Although many Latter-day Saints (including perhaps Joseph Smith) have assumed the phrase "by his own hand, upon papyrus" meant Abraham himself physically wrote the papyri that came into the Prophet's possession, the phrase itself is actually found in texts from ancient Egypt and Israel, and should be taken to mean no more than attributing authorship to an individual.

There is a difference between the date of a text and the date of a manuscript or publication. The date of a text is the date of its composition, whereas the date of a manuscript is the date of any given extant copy. For example, just because a Bible was printed in 2005 doesn't mean that the original author in the Book of Isaiah isn't Isaiah even though he lived 2500 years earlier.  It would be a copy of copies.

Text can be said to have been written by someone even if the text only survives in later manuscript copies, as is nearly universally the case with texts from the ancient world. As such, even if the surviving papyri date several centuries after Abraham's lifetime, that doesn't preclude the possibility of Abraham having written, dictated, or commissioned the text that bears his name.

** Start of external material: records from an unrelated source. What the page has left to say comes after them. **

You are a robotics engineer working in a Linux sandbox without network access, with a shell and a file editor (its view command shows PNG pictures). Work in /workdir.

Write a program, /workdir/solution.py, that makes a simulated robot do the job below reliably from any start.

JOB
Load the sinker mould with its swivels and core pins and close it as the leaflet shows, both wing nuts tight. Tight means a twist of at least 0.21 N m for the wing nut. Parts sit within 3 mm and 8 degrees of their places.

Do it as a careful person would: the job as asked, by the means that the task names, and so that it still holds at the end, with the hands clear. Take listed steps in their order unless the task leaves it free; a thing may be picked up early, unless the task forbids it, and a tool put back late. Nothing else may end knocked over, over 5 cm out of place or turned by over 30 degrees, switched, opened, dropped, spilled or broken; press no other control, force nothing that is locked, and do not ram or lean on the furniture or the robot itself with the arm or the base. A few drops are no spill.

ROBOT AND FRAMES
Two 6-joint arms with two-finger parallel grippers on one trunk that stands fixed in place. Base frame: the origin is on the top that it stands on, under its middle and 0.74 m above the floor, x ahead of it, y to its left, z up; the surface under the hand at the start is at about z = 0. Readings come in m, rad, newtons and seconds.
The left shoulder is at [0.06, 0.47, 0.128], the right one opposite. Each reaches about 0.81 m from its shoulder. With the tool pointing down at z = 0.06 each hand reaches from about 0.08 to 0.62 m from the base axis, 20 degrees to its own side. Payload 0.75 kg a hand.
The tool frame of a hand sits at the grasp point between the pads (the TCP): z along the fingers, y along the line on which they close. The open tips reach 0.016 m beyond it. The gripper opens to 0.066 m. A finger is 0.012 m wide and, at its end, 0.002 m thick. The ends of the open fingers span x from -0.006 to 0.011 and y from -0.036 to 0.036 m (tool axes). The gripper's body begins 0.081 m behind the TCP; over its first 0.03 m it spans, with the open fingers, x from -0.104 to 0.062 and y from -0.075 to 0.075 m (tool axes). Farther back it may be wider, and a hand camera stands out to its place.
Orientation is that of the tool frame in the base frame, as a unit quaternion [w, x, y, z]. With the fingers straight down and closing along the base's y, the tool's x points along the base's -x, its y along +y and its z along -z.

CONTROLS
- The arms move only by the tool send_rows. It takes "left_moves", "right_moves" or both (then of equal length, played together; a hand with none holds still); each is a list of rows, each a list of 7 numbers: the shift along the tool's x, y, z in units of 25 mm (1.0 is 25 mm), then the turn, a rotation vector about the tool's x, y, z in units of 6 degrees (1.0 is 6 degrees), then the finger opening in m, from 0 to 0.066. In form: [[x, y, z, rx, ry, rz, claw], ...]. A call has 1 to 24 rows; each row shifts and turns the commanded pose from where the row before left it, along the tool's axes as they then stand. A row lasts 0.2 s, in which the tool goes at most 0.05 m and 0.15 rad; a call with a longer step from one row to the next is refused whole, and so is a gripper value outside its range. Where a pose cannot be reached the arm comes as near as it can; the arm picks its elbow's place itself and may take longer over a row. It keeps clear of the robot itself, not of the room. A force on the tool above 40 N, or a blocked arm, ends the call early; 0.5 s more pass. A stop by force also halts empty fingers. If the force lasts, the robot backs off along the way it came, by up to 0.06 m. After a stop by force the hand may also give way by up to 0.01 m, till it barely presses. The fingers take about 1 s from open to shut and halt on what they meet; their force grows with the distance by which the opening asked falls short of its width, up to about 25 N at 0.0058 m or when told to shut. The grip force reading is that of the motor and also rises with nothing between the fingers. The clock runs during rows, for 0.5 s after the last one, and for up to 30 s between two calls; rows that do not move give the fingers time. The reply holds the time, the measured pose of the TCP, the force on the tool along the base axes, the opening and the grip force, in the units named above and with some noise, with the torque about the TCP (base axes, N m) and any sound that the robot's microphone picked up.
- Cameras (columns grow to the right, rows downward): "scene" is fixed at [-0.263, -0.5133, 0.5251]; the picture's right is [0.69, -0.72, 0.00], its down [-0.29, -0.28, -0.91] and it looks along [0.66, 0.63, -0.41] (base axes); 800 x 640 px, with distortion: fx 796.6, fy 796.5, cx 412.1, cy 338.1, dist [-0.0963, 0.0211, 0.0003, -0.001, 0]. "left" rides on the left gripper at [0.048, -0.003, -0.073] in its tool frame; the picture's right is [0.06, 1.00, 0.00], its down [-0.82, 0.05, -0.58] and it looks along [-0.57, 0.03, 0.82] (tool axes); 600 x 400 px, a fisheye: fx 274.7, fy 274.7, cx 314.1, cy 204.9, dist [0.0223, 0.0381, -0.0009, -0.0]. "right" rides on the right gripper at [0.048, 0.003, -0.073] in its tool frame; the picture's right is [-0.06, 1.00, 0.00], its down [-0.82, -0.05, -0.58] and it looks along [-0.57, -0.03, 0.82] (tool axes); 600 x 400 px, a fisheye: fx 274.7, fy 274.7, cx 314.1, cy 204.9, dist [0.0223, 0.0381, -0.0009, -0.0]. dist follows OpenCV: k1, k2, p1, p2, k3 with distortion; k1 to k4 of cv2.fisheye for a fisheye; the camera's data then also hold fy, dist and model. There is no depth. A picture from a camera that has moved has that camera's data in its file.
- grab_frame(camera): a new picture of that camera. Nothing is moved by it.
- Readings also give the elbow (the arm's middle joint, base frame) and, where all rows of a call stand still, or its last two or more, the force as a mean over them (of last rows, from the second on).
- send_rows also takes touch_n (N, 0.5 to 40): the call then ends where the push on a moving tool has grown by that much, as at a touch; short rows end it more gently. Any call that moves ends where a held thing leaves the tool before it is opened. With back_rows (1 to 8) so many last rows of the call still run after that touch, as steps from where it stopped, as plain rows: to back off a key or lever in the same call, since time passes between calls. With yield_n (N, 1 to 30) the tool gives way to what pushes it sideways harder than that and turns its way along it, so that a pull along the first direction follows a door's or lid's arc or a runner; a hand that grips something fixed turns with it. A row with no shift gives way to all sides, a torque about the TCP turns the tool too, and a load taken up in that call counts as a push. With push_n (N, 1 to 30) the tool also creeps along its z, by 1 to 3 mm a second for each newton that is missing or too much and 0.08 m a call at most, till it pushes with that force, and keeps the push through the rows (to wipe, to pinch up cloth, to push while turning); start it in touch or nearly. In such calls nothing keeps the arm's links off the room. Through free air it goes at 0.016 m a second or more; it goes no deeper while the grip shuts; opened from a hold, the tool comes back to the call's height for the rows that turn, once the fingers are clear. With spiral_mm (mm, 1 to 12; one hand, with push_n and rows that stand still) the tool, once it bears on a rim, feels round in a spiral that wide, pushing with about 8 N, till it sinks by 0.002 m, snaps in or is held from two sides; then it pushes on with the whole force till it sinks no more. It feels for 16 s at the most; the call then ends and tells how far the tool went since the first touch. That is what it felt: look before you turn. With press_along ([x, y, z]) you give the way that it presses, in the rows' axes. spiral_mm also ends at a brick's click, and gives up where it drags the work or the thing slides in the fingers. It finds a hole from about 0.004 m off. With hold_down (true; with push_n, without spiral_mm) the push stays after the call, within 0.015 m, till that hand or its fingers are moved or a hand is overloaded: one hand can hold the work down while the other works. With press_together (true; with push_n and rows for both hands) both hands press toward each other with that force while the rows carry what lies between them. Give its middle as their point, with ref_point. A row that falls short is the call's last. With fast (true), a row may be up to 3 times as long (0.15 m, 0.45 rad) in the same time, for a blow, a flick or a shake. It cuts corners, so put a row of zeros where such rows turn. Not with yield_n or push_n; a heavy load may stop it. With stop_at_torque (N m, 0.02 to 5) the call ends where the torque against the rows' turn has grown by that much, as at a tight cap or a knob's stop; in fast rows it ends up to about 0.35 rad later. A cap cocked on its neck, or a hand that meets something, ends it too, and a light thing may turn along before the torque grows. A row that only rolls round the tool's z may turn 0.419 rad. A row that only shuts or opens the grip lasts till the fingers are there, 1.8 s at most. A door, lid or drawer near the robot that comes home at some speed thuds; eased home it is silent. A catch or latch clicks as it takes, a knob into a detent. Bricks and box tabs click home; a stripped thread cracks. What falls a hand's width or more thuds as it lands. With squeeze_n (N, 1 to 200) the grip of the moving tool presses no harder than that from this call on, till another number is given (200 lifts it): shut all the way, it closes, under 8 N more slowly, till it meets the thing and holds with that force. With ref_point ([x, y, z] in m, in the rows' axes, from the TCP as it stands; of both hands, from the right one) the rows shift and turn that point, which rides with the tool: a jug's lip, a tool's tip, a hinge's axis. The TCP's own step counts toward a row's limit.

It would only mean that what Joseph Smith received was a later copy of the text.

Latter-day Saint author Kevin L. Barney outlines a plausible scenario for the transmission of the Book of Abraham (assuming the biblical patriarch wrote the text):

It seems . . . likely to me that, if Abraham composed the original text from which the Book of Abraham derives, then 1. Abraham may have composed the text in a Semitic language. Whether this would have been an East Semitic language, presumably some form of Akkadian (the Semitic lingua franca of its day), or a West Semitic language, presumably some sort of early Canaanite dialect (analogous to Ugaritic), is difficult to say. It certainly would not have been composed in Hebrew, which did not really come into existence as such until about 1200 B.C. Abraham may have written his text in cuneiform in a medium suitable to that type of writing, such as clay tablets. 2. Between the time of Abraham's composition of the text and the early second century B.C. (or first century A.D.) papyrus copies that later would come into Joseph Smith's possession, there was a transmission of the text. This may have included versional translation into Egyptian and, possibly, other languages (such as Hebrew), scribal copying, and, possibly, redaction of the text. 3. The facsimiles may not have originated with Abraham; rather, they may have become associated with the Book of Abraham as part of the redaction and transmission of the text.

This must be taken into consideration when one encounters the phrase "by his own hand, upon papyrus," at the beginning of the Book of Abraham. The author of the CES Letter fails to do so. This is a significant omission on his part, since this omission makes it seem as if the phrase "by his own hand, upon papyrus" invalidates the historicity of the text. It does not. Egyptologist Kerry Muhlestein explains more fully why:

Both members of The Church of Jesus Christ of Latter-day Saints and those of other faiths have often assumed that the statement, “The writings of Abraham while he was in Egypt, called the Book of Abraham, written by his own hand, upon papyrus,” (Book of Abraham, Heading) means that Abraham himself copied the writings onto the papyrus acquired by the Prophet Joseph. Critics have attacked this assumption because we can date the papyri we have, including Facsimile 1, to a time period after Abraham. We know exactly who the owner of this papyrus roll was, what his priestly offices and duties were, that he served and lived in Thebes, and the names of several generations of his family. The man who owned (and likely created) Joseph Smith Papyri fragments 1, 10, and 11 (which constitute the beginning of the roll that contains Facsimile 1) was Hor (Horus in its Greek form)—an influential priest in Thebes around the time of the creation of the Rosetta Stone (approximately 200 BC). His father was a governor of Thebes and held the same priestly position as his son. Horus would have been highly educated, literate, and likely conversant in several languages; he also would have had access to the great libraries of the temples in Thebes. I have already discussed the evidence showing that priests in Thebes during this time period had access to stories about Abraham. Thus the owner of this papyrus was an educated priest who probably had access to information about biblical figures. Interestingly, one of his priestly roles was associated with Egyptian execration rituals, which sometimes involved human sacrifice—something akin to what Abraham describes in the Book of Abraham and is depicted on Facsimile 1.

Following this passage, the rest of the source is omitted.